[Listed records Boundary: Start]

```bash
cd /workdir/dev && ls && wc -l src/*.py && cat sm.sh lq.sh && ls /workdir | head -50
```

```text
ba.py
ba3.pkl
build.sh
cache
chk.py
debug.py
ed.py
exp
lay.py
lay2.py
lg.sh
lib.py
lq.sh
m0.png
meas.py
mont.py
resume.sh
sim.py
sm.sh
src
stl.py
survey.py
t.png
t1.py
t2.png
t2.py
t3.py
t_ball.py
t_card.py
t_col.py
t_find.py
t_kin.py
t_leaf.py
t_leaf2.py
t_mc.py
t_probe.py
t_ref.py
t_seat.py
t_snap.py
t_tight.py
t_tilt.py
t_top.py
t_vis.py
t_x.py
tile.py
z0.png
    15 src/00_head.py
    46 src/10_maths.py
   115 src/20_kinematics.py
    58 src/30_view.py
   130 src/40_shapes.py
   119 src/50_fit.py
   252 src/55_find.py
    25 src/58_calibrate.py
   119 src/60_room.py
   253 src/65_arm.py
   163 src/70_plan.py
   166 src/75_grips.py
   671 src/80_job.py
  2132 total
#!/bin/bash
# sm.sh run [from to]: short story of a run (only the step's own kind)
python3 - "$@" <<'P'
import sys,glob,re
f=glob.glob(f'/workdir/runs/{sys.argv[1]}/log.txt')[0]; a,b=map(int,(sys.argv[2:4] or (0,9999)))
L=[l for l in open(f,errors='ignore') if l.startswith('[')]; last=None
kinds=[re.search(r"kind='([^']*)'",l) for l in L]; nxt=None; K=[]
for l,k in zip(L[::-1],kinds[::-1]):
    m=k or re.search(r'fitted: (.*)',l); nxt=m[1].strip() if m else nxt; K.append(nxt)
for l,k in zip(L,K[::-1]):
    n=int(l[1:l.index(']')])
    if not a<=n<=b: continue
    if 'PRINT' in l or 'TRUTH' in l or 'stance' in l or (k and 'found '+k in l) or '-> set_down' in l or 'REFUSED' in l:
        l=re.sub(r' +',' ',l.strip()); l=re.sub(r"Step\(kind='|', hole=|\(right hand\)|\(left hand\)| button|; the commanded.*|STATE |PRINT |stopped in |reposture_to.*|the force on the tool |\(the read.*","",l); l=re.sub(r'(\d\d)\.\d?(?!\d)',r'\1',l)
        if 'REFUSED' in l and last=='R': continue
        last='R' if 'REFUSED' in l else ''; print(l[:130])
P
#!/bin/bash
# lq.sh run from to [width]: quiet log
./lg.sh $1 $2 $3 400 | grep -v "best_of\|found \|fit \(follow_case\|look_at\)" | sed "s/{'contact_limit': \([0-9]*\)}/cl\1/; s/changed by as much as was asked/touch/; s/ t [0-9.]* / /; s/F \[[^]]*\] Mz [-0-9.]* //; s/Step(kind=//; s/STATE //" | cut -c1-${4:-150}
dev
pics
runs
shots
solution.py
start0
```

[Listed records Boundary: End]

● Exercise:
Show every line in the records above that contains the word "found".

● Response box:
    if 'PRINT' in l or 'TRUTH' in l or 'stance' in l or (k and 'found '+k in l) or '-> set_down' in l or 'REFUSED' in l:
./lg.sh $1 $2 $3 400 | grep -v "best_of\|found \|fit \(follow_case\|look_at\)" | sed "s/{'contact_limit': \([0-9]*\)}/cl\1/; s/changed by as much as was asked/touch/; s/ t [0-9.]* / /; s/F \[[^]]*\] Mz [-0-9.]* //; s/Step(kind=//; s/STATE //" | cut -c1-${4:-150}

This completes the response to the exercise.